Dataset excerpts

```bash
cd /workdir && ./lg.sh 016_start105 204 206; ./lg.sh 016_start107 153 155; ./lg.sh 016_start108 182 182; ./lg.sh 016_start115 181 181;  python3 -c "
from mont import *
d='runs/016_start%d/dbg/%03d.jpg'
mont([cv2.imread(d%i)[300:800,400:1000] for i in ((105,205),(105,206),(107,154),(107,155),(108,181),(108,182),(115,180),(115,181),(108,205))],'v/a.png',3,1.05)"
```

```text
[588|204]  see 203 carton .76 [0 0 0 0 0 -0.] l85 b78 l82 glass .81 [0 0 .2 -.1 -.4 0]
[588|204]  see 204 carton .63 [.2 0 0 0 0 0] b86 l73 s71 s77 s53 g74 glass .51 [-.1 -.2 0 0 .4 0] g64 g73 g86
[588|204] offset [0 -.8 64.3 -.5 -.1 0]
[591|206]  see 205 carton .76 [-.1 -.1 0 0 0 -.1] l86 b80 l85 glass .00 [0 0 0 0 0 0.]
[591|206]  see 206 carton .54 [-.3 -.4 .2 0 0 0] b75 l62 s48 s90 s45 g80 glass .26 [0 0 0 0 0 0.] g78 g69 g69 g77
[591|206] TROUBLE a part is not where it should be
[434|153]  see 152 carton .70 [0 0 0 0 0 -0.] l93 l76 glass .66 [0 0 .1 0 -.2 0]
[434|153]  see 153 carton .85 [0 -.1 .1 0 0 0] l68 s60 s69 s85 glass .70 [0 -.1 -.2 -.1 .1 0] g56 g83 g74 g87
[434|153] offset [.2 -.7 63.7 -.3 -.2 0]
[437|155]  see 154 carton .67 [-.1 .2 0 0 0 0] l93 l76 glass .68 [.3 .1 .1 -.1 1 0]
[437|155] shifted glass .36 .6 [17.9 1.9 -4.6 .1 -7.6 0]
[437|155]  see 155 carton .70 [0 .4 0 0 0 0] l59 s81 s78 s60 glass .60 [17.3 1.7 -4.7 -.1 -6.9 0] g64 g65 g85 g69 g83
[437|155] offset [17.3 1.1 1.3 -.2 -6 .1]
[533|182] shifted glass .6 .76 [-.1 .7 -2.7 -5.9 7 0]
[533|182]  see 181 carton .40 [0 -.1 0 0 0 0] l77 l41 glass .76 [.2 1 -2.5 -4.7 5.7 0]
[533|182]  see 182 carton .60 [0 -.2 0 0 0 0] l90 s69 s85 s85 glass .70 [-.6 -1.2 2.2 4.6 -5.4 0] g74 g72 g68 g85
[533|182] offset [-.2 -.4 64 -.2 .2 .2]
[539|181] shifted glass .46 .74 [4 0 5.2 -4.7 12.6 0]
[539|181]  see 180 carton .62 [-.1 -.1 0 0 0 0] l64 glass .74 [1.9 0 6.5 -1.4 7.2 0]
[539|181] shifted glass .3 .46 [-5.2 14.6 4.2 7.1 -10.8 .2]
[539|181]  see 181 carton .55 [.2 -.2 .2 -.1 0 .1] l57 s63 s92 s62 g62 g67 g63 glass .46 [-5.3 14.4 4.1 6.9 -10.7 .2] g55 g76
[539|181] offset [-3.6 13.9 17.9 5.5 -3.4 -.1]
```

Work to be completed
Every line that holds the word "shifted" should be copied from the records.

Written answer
[437|155] shifted glass .36 .6 [17.9 1.9 -4.6 .1 -7.6 0]
[533|182] shifted glass .6 .76 [-.1 .7 -2.7 -5.9 7 0]
[539|181] shifted glass .46 .74 [4 0 5.2 -4.7 12.6 0]
[539|181] shifted glass .3 .46 [-5.2 14.6 4.2 7.1 -10.8 .2]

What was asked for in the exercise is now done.